I don't want any ties to a phone manufacturer or OS, honestly. I'll have my car a lot longer than I have my phone. Just give me decent sound and an charge/aux connection. The rest I can do on my phone with a mount.


> I'll have my car a lot longer than I have my phone

Doesn't that make CarPlay/Android Auto a good thing? Provided the car supports both platforms, it means you can change phones during your car's lifespan without having to worry about losing features, and you get new phones as your phone upgrades without having to change your car.

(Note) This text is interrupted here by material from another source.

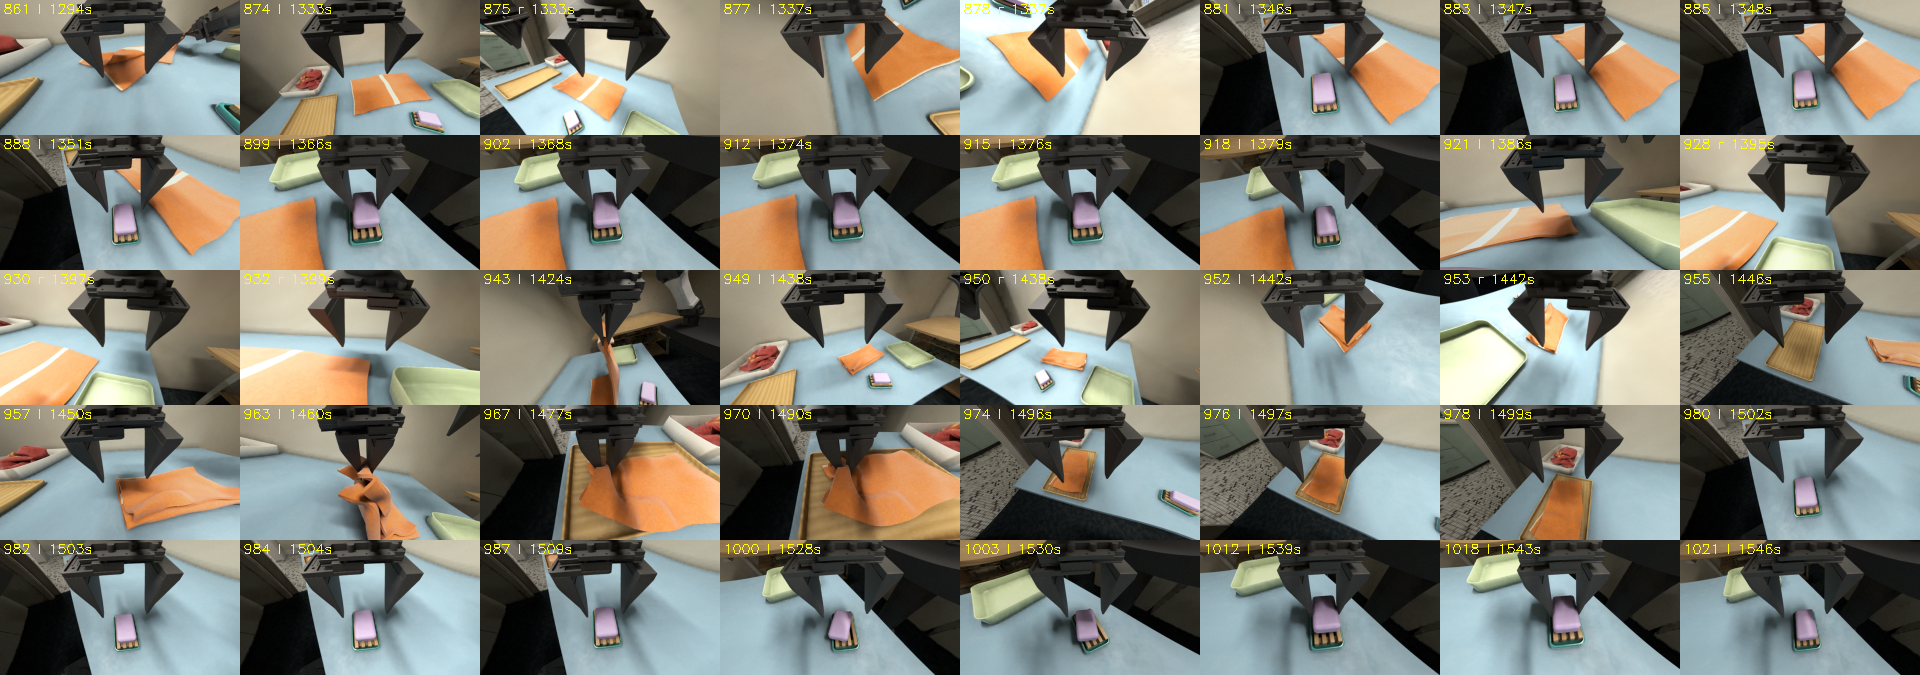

I don't know, what if a third mobile OS is developed and gains traction (or is just one that I prefer) but it isn't supported by the car. What if future releases of iOS or Android are incompatible with a 10-year-old version of CarPlay or Android Auto?

I'd just prefer to minimize dependencies.


CarPlay and Android Auto were engineered from the start to be as agnostic to the car's hardware as possible. Your car's stereo is really just a dumb screen (i.e. just a display and input/output interface) with the phone doing most of the rendering + a few other things (i.e. providing some car instrumentation, like fuel remaining, if the manufacturer enables it) - the hardware requirements aren't really strict from a performance standpoint (minus CarPlay Ultra, and even then, that's just a tighter integration).


There aren't any. Just don't use carplay/android auto and you just have the manufacturer supplied interface.


That's true, as long as they give me an aux port.


Kind of a waste of the nice big screen built into the car, then. Are you just going to use it as a backup camera?


Not just push against connecting your own phone, but also charging you for the features your phone could already provide (for free or for a cost you're already paying as a phone user). GM with $10/month data plans, and Toyota (per the article) with $200/year plans to access navigation.


They might try. But nobody is going to pay for a sub par experience.

Some executives will get a big bonus for pushing this out, and later another for reverting back.

I won’t buy a car that does not have CarPlay. And I know many who are the same. My phone is a centerpiece of my life (gahh I hate saying that), my car however is not.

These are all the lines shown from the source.